Die griechische Regierung muss, so fordert das der Leiter der deutschen SPD-nahen Stiftung in Athen, die soziale Frage konsequenter angehen.
"Es gibt keine Sozialhilfe in Griechenland, es gibt kein Arbeitslosengeld in Griechenland, das heißt, es sind vor allem Arbeitslose, Langzeitarbeitslose, die davon betroffen sind, Familien. Das heißt, wir haben auch ein großes Problem im Bereich der Kinderarmut. Und da ist aus meiner Sicht ein Manko seitens dieser linken griechischen Regierung, die es noch nicht geschafft hat, ein flächendeckendes System einzuführen, mit dem diese Familien unterstützt werden."

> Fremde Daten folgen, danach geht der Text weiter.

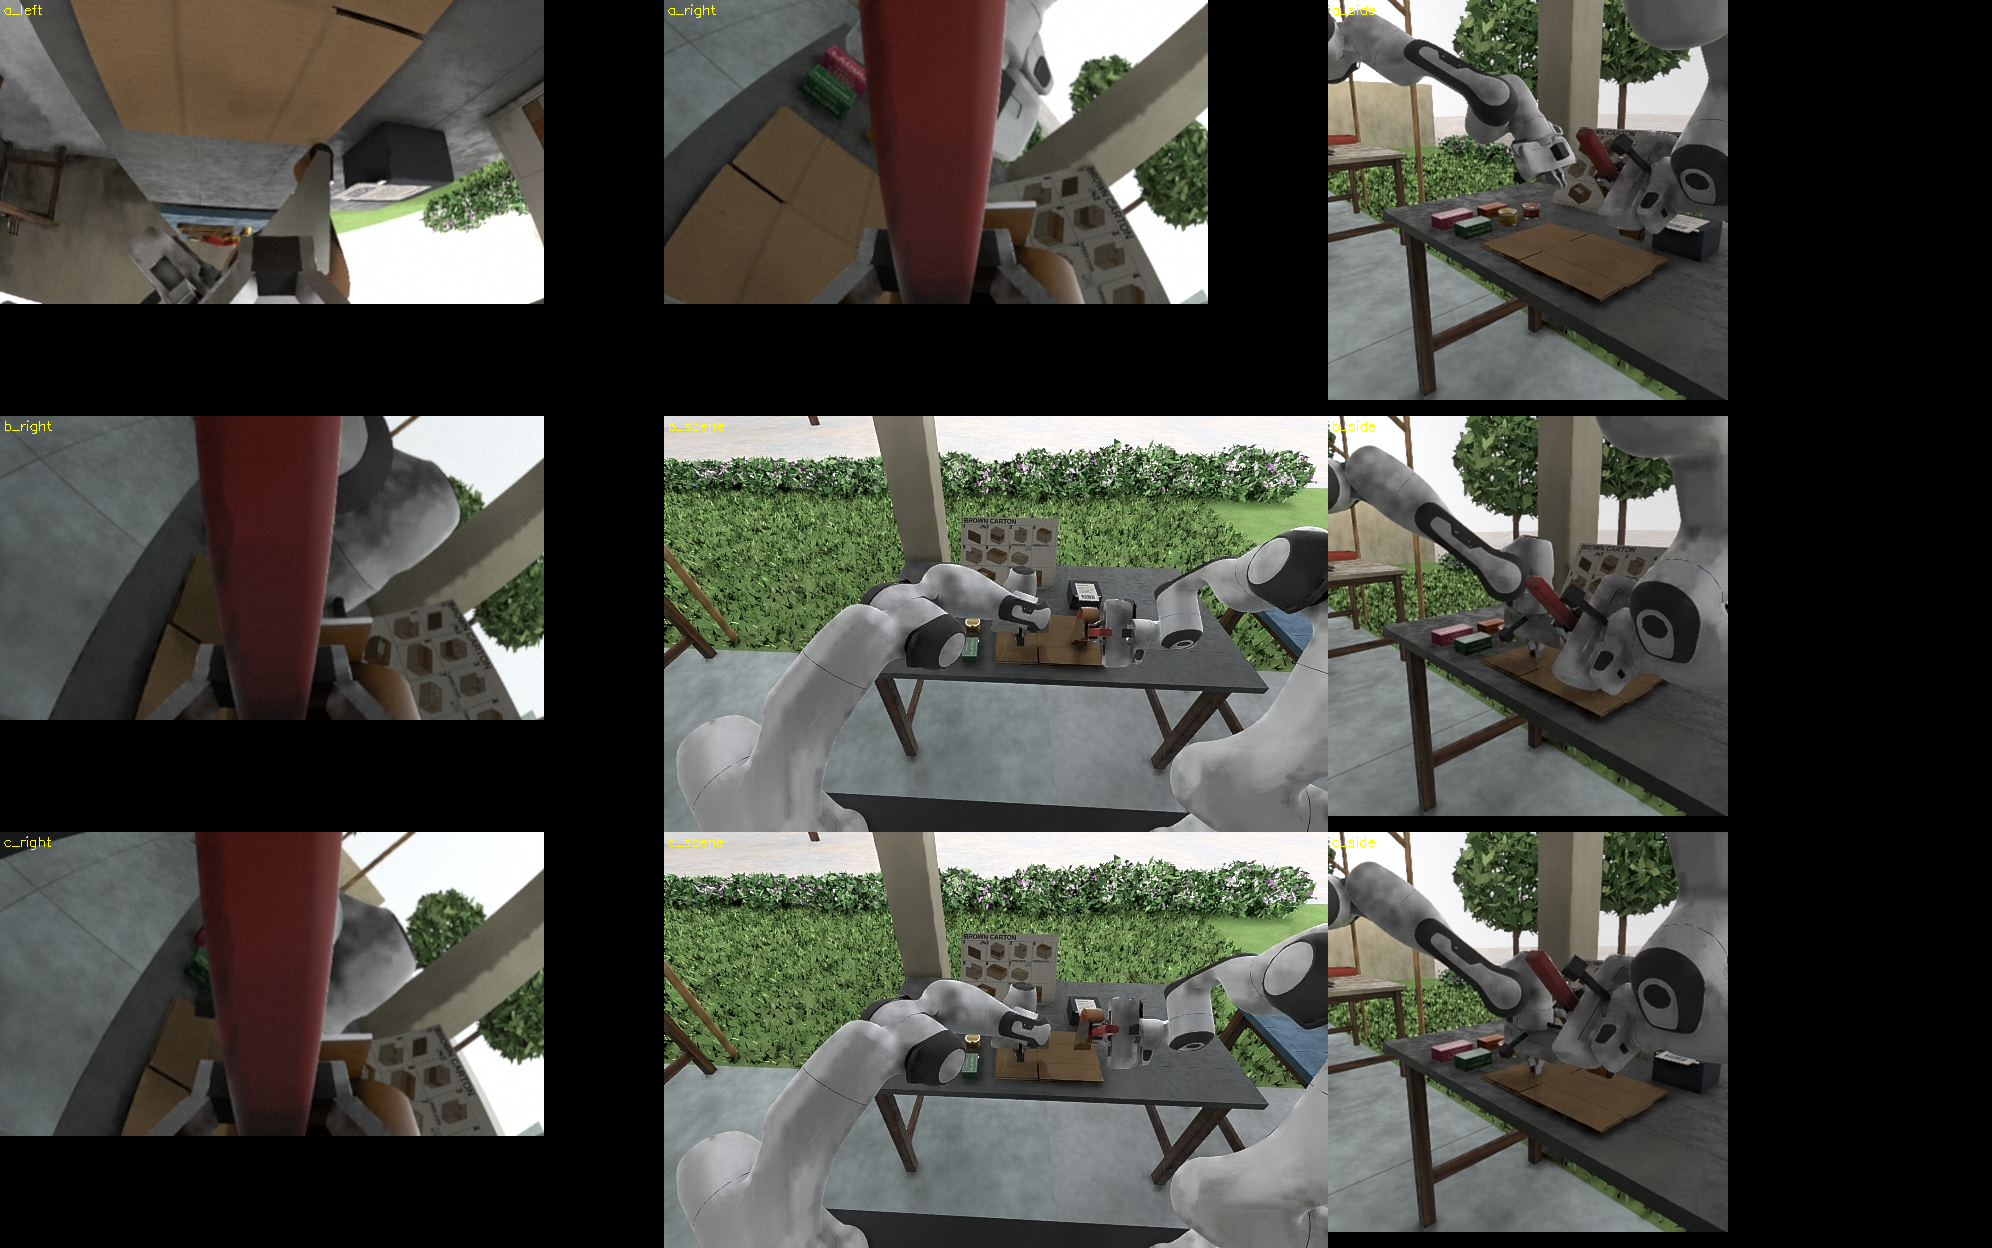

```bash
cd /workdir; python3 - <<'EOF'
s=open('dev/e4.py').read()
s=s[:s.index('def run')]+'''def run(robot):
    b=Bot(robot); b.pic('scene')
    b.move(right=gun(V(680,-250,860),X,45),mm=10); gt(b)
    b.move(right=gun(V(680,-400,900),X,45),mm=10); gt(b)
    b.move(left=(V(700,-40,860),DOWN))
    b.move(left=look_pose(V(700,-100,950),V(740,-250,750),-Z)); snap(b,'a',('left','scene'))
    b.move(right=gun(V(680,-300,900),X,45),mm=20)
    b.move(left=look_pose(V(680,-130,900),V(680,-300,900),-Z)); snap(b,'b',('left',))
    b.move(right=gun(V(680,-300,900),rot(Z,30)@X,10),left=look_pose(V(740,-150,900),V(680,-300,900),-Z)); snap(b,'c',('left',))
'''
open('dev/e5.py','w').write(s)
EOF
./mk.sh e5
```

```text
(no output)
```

Das Geld, das ein besseres Sozialsystem für Griechenland kosten würde, meint Katsioulis auf der anderen Seite, ist immer noch in alten Strukturen begraben, die stärker reformiert werden müssten. Und Geld kann auch aus den Bereichen kommen, wo Griechenlands Wirtschaft wächst: im Tourismus und im Transportwesen.
"Der Logistikknotenpunkt, sprich die Schnittstelle, die Griechenland mit seinen Häfen in einer geografisch idealen Position bieten kann, die kann man stärker ausbauen und das geschieht auch schon, zum Beispiel im Hafen von Piräus. Das kann man aber am Hafen von Thessaloniki, der der Zugang zum gesamten Balkan ist, noch stärker ausbauen.
Doch auch Hoffnung also, dass Griechenland trotz Schuldenberg und schwerer wirtschaftlicher Sorgen die wichtigen Stellschrauben für eine bessere Zukunft noch findet.